Graham Hutt, Stolt Offshore Limited
Originally published in Welding and Metal Fabrication, 2000, Vol. 68, No. 5,
May, pp 9, 10 and 12 by DMG World Media
http://www.dmgworldmedia.com/
Graham Hutt is Group Welding Manager for Stolt Offshore, based in Aberdeen, Scotland. He is responsible for providing welding and materials engineering support for the Company's offshore construction activities related to pipeline and riser installation and underwater welding. Prior to joining Stolt Offshore he spent five years at TWI in Cambridge, engaged in arc welding research.

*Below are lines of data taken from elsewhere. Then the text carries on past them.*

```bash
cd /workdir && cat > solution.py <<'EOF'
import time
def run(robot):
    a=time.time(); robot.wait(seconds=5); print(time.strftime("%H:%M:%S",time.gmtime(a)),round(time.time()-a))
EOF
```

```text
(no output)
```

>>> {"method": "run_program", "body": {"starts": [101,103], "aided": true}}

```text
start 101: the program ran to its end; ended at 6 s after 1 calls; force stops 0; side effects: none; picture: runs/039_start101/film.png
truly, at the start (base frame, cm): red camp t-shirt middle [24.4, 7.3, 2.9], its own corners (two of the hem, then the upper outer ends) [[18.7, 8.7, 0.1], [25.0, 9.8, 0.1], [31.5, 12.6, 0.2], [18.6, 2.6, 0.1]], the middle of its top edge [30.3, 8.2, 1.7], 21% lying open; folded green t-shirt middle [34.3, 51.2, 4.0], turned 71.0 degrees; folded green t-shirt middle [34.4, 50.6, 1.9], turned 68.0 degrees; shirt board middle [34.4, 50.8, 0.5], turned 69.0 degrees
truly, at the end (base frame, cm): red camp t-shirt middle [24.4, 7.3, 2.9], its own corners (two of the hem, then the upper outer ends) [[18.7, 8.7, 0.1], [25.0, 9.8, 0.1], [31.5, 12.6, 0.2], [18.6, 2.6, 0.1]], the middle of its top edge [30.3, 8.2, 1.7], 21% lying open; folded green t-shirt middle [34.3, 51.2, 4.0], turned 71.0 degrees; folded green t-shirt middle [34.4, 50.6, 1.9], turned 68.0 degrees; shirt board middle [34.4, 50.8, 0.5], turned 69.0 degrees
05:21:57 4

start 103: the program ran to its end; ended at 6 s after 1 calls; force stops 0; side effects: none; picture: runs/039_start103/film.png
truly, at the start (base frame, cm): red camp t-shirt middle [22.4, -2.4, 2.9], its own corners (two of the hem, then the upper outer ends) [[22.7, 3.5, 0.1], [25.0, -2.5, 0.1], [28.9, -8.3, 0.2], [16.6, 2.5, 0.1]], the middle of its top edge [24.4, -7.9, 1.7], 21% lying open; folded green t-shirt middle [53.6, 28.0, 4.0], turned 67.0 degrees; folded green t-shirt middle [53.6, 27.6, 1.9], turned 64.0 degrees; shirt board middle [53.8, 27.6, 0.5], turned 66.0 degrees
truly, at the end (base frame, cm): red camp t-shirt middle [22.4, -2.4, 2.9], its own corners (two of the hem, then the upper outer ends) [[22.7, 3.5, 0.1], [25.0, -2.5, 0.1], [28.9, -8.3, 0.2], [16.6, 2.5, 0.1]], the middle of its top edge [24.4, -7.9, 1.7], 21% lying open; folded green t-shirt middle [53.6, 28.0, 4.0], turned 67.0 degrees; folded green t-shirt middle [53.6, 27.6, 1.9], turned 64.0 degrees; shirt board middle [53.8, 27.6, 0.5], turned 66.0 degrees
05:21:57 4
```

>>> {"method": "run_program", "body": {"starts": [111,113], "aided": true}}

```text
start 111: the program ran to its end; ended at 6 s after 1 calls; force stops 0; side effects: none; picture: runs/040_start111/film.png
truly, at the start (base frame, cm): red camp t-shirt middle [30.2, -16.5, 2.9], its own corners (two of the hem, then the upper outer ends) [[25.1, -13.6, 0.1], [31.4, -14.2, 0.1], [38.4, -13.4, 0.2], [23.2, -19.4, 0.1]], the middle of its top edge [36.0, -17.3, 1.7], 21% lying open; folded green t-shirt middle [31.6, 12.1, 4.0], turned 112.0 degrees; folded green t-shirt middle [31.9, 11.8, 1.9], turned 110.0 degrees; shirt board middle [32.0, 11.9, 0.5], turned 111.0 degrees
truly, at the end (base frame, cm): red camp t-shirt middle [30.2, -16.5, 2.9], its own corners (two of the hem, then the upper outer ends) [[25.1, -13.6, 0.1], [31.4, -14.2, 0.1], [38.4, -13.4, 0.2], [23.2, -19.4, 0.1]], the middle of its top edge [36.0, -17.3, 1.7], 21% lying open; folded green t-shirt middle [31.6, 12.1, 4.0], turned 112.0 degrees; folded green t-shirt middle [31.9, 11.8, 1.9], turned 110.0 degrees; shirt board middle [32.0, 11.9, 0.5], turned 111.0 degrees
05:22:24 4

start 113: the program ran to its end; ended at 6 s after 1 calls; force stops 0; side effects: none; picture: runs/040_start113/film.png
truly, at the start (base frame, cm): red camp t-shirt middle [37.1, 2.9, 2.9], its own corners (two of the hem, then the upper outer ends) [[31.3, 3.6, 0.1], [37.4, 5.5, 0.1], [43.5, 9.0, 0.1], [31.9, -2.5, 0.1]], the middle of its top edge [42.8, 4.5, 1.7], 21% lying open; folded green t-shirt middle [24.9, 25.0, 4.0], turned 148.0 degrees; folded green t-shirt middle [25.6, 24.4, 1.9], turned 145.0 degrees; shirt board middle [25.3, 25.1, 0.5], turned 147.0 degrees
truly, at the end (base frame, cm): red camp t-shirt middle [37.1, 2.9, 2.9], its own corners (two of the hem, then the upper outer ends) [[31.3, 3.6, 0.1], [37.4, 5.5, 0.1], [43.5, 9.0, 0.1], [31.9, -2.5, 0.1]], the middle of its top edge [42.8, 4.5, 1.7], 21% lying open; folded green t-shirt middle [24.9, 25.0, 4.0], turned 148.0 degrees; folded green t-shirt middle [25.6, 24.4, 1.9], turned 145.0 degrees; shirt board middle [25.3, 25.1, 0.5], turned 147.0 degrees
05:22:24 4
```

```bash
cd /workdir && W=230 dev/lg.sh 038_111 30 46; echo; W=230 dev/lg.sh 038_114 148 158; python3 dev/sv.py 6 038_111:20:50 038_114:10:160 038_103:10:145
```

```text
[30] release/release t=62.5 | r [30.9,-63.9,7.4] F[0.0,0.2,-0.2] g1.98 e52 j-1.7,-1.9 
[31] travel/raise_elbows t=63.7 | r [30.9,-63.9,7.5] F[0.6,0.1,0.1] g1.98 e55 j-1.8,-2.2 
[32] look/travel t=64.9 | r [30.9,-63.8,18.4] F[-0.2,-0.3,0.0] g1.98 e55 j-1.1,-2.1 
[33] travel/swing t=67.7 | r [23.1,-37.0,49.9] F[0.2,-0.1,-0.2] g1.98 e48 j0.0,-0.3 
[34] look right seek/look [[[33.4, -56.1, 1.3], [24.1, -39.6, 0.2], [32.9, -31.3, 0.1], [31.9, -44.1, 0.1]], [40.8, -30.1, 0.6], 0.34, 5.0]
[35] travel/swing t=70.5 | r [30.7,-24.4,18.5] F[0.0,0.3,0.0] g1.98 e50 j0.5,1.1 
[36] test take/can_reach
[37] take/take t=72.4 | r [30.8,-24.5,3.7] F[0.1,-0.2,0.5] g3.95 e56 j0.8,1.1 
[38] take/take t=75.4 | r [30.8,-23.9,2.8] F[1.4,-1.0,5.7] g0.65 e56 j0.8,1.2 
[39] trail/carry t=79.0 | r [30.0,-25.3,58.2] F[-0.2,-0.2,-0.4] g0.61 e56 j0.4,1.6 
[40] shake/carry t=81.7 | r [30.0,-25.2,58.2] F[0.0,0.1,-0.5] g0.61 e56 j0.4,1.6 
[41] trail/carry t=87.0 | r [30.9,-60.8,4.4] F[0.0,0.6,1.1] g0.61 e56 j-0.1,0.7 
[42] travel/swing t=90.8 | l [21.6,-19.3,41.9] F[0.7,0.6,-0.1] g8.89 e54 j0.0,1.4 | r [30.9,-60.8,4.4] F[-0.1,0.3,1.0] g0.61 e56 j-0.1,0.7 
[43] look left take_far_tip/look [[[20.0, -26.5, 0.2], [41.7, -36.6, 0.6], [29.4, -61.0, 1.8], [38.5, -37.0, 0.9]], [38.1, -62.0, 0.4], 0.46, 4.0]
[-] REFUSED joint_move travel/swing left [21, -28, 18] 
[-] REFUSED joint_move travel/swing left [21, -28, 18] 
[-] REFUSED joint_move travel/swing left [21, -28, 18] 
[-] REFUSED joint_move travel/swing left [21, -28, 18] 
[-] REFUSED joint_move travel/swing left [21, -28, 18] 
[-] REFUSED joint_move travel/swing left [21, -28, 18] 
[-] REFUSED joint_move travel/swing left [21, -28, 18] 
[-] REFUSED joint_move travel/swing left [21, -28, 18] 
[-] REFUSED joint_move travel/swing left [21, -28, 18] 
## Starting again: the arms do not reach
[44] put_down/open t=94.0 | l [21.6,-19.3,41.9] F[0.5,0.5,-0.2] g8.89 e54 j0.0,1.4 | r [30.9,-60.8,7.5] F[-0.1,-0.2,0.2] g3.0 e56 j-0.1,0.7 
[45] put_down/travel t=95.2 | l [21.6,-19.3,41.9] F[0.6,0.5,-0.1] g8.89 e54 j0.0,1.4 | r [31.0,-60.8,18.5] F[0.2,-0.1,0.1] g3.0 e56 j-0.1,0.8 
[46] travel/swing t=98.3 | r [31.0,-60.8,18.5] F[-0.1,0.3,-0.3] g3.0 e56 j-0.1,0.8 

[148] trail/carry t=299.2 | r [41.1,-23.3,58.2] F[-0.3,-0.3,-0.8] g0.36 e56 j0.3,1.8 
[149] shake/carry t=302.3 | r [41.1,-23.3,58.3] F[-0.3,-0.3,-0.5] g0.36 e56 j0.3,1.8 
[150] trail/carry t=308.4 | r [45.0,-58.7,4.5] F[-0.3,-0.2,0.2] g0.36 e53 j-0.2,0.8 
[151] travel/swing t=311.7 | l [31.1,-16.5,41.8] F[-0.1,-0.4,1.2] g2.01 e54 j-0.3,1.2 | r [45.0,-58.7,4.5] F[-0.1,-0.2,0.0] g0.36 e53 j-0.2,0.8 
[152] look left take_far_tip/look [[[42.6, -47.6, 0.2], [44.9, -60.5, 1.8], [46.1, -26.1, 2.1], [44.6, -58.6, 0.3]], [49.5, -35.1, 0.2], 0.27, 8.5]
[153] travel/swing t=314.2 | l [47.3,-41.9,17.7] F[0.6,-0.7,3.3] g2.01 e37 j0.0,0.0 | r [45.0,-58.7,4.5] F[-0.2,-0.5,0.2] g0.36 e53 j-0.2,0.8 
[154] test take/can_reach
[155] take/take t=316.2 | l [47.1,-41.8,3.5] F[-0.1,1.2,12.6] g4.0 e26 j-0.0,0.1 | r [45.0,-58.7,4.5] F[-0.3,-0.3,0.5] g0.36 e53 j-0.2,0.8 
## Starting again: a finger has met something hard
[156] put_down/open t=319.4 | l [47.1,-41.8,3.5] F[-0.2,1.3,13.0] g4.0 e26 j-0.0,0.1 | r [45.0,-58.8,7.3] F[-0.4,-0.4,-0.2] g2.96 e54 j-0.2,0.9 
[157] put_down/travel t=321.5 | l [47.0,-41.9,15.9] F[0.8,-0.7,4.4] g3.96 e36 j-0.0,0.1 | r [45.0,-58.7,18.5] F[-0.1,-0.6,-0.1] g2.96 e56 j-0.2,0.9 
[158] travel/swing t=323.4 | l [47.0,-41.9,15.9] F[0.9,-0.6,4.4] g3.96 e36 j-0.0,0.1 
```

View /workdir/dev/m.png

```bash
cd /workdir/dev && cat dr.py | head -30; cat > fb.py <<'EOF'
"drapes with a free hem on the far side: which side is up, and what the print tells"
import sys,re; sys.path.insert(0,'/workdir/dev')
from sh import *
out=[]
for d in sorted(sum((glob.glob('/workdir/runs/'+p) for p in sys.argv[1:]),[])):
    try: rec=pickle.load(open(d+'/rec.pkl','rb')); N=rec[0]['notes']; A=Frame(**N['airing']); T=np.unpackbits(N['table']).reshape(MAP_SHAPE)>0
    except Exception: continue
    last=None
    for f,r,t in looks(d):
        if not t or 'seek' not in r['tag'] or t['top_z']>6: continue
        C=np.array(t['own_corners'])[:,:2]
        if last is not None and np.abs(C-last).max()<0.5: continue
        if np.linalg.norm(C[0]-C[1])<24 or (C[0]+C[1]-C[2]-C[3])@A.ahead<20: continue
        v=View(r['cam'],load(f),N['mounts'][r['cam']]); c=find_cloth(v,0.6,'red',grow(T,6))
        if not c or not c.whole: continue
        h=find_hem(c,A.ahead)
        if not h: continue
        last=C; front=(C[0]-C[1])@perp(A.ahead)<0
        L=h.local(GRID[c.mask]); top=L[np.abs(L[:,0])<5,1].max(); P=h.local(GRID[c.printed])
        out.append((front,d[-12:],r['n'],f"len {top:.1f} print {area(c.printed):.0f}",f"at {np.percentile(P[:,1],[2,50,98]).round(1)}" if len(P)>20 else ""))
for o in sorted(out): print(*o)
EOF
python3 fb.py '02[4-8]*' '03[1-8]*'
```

E-mail: ghutt@stoltcomexseaway.com
This work was conducted jointly by Stolt Offshore Limited and GKSS Forschungszentrum with support from the European Commission THERMIE-JOULE Programme (Contract OG/175/95).
With offshore recovery of oil and gas deposits moving into deeper waters and the pressure, temperature and corrosion conditions experienced becoming harsher, interest in the use of titanium alloys has grown. Graham Huttprovides the results of one research project, the joining processes best suited and describes the equipment developed for laybarge operation.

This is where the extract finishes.